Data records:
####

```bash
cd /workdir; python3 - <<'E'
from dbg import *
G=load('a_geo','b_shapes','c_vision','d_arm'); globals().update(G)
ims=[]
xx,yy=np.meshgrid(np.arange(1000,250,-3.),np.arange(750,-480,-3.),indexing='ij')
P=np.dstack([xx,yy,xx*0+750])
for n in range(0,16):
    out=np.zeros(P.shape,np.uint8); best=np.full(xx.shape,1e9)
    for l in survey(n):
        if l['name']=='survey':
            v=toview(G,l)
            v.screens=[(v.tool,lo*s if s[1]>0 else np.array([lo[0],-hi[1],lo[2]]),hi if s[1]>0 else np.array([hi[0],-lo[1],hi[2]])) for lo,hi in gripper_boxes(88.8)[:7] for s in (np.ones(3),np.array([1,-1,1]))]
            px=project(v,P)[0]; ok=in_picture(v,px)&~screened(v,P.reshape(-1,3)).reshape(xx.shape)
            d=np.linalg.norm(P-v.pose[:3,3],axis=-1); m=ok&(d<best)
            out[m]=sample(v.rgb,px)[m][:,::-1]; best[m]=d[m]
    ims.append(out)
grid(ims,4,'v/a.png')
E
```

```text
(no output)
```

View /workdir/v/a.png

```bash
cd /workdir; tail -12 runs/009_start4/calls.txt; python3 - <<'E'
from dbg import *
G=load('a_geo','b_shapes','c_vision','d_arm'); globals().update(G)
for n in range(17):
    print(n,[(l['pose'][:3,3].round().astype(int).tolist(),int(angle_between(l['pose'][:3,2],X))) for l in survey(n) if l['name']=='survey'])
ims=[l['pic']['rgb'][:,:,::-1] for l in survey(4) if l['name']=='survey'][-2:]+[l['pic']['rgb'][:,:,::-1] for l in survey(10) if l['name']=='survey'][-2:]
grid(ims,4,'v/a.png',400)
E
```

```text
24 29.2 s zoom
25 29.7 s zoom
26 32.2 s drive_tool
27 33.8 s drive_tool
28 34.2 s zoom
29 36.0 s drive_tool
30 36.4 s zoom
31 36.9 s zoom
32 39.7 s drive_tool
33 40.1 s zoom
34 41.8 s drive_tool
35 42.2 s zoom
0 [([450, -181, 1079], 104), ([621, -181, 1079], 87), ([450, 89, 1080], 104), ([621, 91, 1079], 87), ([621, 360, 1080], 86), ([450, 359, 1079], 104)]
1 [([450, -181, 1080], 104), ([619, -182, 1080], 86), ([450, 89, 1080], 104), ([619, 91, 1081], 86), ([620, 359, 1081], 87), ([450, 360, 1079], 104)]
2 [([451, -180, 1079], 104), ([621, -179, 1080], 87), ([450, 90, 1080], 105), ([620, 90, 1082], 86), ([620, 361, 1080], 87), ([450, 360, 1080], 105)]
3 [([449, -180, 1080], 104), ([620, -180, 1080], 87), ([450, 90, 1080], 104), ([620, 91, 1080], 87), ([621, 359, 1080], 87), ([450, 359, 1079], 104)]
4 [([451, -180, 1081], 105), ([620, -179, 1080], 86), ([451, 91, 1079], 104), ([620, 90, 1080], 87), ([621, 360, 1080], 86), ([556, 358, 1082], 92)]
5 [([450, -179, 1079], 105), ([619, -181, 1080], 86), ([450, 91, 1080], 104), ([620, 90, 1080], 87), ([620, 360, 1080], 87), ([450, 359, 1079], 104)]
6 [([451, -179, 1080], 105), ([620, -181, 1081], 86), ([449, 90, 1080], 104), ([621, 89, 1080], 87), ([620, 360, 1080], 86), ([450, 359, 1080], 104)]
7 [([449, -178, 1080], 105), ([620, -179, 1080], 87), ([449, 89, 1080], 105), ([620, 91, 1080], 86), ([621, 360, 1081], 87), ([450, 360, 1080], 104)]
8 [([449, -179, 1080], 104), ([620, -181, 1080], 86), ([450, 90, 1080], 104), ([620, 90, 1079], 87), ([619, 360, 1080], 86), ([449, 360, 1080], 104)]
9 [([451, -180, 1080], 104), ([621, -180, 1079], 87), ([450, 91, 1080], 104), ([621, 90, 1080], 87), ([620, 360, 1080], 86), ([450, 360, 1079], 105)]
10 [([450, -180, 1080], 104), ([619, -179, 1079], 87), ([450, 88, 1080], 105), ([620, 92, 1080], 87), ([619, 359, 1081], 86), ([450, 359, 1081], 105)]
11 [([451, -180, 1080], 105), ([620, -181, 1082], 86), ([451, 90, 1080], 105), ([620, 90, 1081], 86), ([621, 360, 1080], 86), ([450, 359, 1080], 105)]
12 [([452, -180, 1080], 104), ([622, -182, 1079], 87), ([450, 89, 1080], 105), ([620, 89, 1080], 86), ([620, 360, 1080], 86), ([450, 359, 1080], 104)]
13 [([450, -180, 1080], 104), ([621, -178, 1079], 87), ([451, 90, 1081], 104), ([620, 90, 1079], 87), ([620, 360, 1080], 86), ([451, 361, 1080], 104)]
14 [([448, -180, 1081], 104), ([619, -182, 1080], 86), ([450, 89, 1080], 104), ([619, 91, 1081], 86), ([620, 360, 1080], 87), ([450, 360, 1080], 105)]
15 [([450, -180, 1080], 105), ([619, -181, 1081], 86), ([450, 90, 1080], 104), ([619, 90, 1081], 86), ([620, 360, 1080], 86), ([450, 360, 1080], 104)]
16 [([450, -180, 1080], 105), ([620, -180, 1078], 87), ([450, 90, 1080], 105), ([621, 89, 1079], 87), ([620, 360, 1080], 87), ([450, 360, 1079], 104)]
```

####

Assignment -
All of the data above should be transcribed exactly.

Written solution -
```bash
cd /workdir; python3 - <<'E'
from dbg import *
G=load('a_geo','b_shapes','c_vision','d_arm'); globals().update(G)
ims=[]
xx,yy=np.meshgrid(np.arange(1000,250,-3.),np.arange(750,-480,-3.),indexing='ij')
P=np.dstack([xx,yy,xx*0+750])
for n in range(0,16):
    out=np.zeros(P.shape,np.uint8); best=np.full(xx.shape,1e9)
    for l in survey(n):
        if l['name']=='survey':
            v=toview(G,l)
            v.screens=[(v.tool,lo*s if s[1]>0 else np.array([lo[0],-hi[1],lo[2]]),hi if s[1]>0 else np.array([hi[0],-lo[1],hi[2]])) for lo,hi in gripper_boxes(88.8)[:7] for s in (np.ones(3),np.array([1,-1,1]))]
            px=project(v,P)[0]; ok=in_picture(v,px)&~screened(v,P.reshape(-1,3)).reshape(xx.shape)
            d=np.linalg.norm(P-v.pose[:3,3],axis=-1); m=ok&(d<best)
            out[m]=sample(v.rgb,px)[m][:,::-1]; best[m]=d[m]
    ims.append(out)
grid(ims,4,'v/a.png')
E
```

```text
(no output)
```

View /workdir/v/a.png

```bash
cd /workdir; tail -12 runs/009_start4/calls.txt; python3 - <<'E'
from dbg import *
G=load('a_geo','b_shapes','c_vision','d_arm'); globals().update(G)
for n in range(17):
    print(n,[(l['pose'][:3,3].round().astype(int).tolist(),int(angle_between(l['pose'][:3,2],X))) for l in survey(n) if l['name']=='survey'])
ims=[l['pic']['rgb'][:,:,::-1] for l in survey(4) if l['name']=='survey'][-2:]+[l['pic']['rgb'][:,:,::-1] for l in survey(10) if l['name']=='survey'][-2:]
grid(ims,4,'v/a.png',400)
E
```

```text
24 29.2 s zoom
25 29.7 s zoom
26 32.2 s drive_tool
27 33.8 s drive_tool
28 34.2 s zoom
29 36.0 s drive_tool
30 36.4 s zoom
31 36.9 s zoom
32 39.7 s drive_tool
33 40.1 s zoom
34 41.8 s drive_tool
35 42.2 s zoom
0 [([450, -181, 1079], 104), ([621, -181, 1079], 87), ([450, 89, 1080], 104), ([621, 91, 1079], 87), ([621, 360, 1080], 86), ([450, 359, 1079], 104)]
1 [([450, -181, 1080], 104), ([619, -182, 1080], 86), ([450, 89, 1080], 104), ([619, 91, 1081], 86), ([620, 359, 1081], 87), ([450, 360, 1079], 104)]
2 [([451, -180, 1079], 104), ([621, -179, 1080], 87), ([450, 90, 1080], 105), ([620, 90, 1082], 86), ([620, 361, 1080], 87), ([450, 360, 1080], 105)]
3 [([449, -180, 1080], 104), ([620, -180, 1080], 87), ([450, 90, 1080], 104), ([620, 91, 1080], 87), ([621, 359, 1080], 87), ([450, 359, 1079], 104)]
4 [([451, -180, 1081], 105), ([620, -179, 1080], 86), ([451, 91, 1079], 104), ([620, 90, 1080], 87), ([621, 360, 1080], 86), ([556, 358, 1082], 92)]
5 [([450, -179, 1079], 105), ([619, -181, 1080], 86), ([450, 91, 1080], 104), ([620, 90, 1080], 87), ([620, 360, 1080], 87), ([450, 359, 1079], 104)]
6 [([451, -179, 1080], 105), ([620, -181, 1081], 86), ([449, 90, 1080], 104), ([621, 89, 1080], 87), ([620, 360, 1080], 86), ([450, 359, 1080], 104)]
7 [([449, -178, 1080], 105), ([620, -179, 1080], 87), ([449, 89, 1080], 105), ([620, 91, 1080], 86), ([621, 360, 1081], 87), ([450, 360, 1080], 104)]
8 [([449, -179, 1080], 104), ([620, -181, 1080], 86), ([450, 90, 1080], 104), ([620, 90, 1079], 87), ([619, 360, 1080], 86), ([449, 360, 1080], 104)]
9 [([451, -180, 1080], 104), ([621, -180, 1079], 87), ([450, 91, 1080], 104), ([621, 90, 1080], 87), ([620, 360, 1080], 86), ([450, 360, 1079], 105)]
10 [([450, -180, 1080], 104), ([619, -179, 1079], 87), ([450, 88, 1080], 105), ([620, 92, 1080], 87), ([619, 359, 1081], 86), ([450, 359, 1081], 105)]
11 [([451, -180, 1080], 105), ([620, -181, 1082], 86), ([451, 90, 1080], 105), ([620, 90, 1081], 86), ([621, 360, 1080], 86), ([450, 359, 1080], 105)]
12 [([452, -180, 1080], 104), ([622, -182, 1079], 87), ([450, 89, 1080], 105), ([620, 89, 1080], 86), ([620, 360, 1080], 86), ([450, 359, 1080], 104)]
13 [([450, -180, 1080], 104), ([621, -178, 1079], 87), ([451, 90, 1081], 104), ([620, 90, 1079], 87), ([620, 360, 1080], 86), ([451, 361, 1080], 104)]
14 [([448, -180, 1081], 104), ([619, -182, 1080], 86), ([450, 89, 1080], 104), ([619, 91, 1081], 86), ([620, 360, 1080], 87), ([450, 360, 1080], 105)]
15 [([450, -180, 1080], 105), ([619, -181, 1081], 86), ([450, 90, 1080], 104), ([619, 90, 1081], 86), ([620, 360, 1080], 86), ([450, 360, 1080], 104)]
16 [([450, -180, 1080], 105), ([620, -180, 1078], 87), ([450, 90, 1080], 105), ([621, 89, 1079], 87), ([620, 360, 1080], 87), ([450, 360, 1079], 104)]
```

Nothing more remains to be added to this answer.